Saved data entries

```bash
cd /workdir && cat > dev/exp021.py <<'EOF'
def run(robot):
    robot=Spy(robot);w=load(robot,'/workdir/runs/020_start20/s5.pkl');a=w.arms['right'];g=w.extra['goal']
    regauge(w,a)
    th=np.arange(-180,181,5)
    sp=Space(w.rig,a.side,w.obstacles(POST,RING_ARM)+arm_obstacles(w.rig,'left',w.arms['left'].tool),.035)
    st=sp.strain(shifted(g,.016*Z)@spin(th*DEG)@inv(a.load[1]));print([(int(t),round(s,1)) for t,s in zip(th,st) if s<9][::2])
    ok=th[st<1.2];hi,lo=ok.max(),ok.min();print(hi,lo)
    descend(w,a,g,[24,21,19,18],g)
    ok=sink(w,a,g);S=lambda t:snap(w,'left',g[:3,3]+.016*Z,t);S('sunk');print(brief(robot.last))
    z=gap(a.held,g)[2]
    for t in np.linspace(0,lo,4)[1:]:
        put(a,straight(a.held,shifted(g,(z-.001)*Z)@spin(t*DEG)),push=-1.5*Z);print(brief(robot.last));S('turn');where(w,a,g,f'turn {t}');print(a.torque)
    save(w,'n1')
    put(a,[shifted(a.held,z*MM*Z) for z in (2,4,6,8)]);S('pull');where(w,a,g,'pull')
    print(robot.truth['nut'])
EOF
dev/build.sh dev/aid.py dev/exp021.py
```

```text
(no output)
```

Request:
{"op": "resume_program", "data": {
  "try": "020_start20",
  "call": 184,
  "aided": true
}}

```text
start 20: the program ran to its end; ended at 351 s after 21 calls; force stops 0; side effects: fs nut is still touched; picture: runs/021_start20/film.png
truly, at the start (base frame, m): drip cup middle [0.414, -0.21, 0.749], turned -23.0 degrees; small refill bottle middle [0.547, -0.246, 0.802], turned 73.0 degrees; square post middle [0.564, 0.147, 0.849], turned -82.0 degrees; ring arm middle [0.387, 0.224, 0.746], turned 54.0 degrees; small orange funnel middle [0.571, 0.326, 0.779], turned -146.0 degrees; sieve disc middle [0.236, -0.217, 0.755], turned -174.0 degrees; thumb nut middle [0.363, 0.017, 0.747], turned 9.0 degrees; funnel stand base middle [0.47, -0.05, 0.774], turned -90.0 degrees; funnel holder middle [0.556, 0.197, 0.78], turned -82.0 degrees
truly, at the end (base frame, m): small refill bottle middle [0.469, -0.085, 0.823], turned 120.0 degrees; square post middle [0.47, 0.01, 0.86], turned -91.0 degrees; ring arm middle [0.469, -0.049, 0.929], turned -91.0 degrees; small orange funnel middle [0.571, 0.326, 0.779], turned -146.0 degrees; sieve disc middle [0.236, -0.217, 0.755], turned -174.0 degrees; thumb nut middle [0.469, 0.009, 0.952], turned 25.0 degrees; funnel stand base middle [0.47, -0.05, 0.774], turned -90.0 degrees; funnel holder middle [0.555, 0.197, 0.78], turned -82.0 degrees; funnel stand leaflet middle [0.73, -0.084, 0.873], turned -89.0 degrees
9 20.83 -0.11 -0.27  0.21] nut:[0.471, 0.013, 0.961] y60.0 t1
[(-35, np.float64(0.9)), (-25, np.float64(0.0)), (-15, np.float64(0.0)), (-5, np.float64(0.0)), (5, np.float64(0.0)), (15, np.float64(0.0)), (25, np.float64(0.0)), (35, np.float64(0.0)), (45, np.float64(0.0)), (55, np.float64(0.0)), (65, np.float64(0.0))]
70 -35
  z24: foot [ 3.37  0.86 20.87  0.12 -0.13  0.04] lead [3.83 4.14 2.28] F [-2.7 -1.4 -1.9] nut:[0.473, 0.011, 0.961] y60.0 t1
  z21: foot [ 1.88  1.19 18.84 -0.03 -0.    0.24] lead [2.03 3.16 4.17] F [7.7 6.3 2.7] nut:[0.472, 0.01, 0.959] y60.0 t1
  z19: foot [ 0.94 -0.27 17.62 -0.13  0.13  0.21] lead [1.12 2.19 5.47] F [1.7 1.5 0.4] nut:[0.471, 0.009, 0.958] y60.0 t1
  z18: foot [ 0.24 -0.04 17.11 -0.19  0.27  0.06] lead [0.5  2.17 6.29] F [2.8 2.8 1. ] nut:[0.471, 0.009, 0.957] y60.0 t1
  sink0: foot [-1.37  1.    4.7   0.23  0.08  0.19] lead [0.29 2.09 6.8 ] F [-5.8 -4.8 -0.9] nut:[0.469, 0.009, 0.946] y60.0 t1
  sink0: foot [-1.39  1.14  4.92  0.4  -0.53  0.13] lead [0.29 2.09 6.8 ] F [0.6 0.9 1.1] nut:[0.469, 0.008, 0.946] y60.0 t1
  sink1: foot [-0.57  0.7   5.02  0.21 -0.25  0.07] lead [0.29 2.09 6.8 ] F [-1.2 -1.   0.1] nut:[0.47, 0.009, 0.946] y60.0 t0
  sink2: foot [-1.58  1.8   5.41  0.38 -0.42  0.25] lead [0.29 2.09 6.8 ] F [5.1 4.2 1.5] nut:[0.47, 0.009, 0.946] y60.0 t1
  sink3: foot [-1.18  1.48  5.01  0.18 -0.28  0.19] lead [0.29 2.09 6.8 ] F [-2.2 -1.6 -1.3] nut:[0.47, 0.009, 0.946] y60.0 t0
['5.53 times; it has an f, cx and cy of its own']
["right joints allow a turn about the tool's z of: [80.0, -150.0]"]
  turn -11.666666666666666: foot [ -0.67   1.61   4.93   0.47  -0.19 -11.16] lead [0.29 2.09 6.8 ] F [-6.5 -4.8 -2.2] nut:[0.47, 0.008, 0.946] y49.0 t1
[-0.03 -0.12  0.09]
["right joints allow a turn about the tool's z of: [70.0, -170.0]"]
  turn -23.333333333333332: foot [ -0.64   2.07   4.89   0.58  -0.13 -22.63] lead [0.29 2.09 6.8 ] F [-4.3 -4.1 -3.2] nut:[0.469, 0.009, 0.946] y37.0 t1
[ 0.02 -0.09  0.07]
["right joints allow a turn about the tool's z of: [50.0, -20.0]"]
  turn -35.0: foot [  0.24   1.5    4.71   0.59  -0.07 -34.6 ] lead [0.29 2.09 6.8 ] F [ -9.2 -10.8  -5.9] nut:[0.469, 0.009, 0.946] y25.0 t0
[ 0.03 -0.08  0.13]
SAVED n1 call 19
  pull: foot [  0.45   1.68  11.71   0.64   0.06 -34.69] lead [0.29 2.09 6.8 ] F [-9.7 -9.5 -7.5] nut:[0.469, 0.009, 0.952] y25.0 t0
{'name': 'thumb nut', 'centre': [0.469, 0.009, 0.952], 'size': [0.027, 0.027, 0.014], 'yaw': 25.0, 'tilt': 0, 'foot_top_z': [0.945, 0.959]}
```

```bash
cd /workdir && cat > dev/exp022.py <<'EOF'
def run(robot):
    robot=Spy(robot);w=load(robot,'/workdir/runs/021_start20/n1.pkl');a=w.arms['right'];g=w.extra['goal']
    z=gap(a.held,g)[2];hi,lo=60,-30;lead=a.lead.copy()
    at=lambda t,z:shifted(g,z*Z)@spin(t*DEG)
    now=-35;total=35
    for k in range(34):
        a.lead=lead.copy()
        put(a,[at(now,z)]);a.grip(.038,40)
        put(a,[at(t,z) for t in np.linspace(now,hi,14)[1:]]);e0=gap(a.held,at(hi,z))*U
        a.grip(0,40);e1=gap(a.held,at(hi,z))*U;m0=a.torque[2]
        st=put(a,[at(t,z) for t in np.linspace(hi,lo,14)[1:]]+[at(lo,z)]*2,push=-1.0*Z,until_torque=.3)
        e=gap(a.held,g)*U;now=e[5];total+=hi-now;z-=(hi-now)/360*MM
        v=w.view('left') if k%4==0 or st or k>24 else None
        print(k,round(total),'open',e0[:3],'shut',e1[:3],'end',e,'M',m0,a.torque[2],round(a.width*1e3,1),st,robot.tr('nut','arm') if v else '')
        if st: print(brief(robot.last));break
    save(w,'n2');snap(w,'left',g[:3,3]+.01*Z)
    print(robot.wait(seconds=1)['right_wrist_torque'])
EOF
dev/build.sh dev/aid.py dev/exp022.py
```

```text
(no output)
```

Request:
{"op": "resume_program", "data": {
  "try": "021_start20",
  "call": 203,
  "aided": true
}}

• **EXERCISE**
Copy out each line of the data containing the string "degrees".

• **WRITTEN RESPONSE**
truly, at the start (base frame, m): drip cup middle [0.414, -0.21, 0.749], turned -23.0 degrees; small refill bottle middle [0.547, -0.246, 0.802], turned 73.0 degrees; square post middle [0.564, 0.147, 0.849], turned -82.0 degrees; ring arm middle [0.387, 0.224, 0.746], turned 54.0 degrees; small orange funnel middle [0.571, 0.326, 0.779], turned -146.0 degrees; sieve disc middle [0.236, -0.217, 0.755], turned -174.0 degrees; thumb nut middle [0.363, 0.017, 0.747], turned 9.0 degrees; funnel stand base middle [0.47, -0.05, 0.774], turned -90.0 degrees; funnel holder middle [0.556, 0.197, 0.78], turned -82.0 degrees
truly, at the end (base frame, m): small refill bottle middle [0.469, -0.085, 0.823], turned 120.0 degrees; square post middle [0.47, 0.01, 0.86], turned -91.0 degrees; ring arm middle [0.469, -0.049, 0.929], turned -91.0 degrees; small orange funnel middle [0.571, 0.326, 0.779], turned -146.0 degrees; sieve disc middle [0.236, -0.217, 0.755], turned -174.0 degrees; thumb nut middle [0.469, 0.009, 0.952], turned 25.0 degrees; funnel stand base middle [0.47, -0.05, 0.774], turned -90.0 degrees; funnel holder middle [0.555, 0.197, 0.78], turned -82.0 degrees; funnel stand leaflet middle [0.73, -0.084, 0.873], turned -89.0 degrees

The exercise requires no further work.